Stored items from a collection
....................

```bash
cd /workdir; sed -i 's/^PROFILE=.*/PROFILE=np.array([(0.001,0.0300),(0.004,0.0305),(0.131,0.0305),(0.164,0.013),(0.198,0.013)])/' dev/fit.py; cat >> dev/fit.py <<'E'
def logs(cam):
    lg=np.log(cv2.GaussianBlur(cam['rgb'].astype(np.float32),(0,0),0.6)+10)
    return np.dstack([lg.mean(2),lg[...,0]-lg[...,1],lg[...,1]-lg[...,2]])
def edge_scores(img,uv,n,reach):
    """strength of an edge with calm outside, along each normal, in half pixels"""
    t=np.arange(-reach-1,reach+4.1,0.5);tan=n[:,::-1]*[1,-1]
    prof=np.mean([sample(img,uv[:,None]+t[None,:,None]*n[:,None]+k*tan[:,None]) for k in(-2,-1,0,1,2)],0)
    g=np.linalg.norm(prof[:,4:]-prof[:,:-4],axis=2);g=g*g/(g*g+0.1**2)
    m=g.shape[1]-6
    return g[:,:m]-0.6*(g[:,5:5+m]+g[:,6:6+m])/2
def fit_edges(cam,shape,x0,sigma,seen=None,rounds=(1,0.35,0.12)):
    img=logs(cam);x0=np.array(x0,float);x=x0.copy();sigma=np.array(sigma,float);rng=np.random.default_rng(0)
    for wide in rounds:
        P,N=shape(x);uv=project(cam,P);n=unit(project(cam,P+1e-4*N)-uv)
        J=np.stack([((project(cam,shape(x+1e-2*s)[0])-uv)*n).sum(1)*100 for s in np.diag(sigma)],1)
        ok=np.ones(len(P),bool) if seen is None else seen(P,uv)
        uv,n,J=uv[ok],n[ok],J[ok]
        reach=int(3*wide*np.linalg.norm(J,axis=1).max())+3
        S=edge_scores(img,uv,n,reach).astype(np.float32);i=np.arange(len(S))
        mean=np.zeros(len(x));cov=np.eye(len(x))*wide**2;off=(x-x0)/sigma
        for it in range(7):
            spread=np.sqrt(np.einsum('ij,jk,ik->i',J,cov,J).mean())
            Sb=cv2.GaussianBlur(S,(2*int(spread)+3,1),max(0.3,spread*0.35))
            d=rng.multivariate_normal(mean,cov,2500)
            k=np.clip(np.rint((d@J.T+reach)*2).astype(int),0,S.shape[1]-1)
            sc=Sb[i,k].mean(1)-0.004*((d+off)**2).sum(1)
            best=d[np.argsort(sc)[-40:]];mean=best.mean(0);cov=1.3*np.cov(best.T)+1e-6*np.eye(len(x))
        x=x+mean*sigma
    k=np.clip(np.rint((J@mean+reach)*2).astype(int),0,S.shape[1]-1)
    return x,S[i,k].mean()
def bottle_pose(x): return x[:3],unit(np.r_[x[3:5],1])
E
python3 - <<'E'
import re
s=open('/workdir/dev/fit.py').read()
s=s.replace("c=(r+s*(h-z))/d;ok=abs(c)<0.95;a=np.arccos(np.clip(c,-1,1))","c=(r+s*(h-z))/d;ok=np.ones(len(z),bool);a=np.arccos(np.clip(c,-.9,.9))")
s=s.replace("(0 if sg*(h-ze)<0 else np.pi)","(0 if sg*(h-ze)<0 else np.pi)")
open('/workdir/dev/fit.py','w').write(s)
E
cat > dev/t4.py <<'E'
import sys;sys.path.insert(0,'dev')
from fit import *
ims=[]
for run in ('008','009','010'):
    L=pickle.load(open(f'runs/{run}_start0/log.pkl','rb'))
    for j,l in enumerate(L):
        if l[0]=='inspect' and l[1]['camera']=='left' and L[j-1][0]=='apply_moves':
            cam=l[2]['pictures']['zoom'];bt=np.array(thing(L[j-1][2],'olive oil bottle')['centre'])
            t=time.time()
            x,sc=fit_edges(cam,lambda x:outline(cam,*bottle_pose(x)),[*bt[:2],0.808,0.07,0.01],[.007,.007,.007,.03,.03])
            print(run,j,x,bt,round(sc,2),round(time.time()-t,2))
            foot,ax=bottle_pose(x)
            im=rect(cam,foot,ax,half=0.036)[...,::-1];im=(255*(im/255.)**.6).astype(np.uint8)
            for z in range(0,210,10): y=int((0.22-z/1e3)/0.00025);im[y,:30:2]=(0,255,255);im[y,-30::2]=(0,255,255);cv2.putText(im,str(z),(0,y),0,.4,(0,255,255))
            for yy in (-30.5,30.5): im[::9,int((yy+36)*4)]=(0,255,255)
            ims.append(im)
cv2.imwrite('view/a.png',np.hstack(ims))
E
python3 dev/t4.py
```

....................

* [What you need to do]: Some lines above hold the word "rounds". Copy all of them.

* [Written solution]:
def fit_edges(cam,shape,x0,sigma,seen=None,rounds=(1,0.35,0.12)):
    for wide in rounds:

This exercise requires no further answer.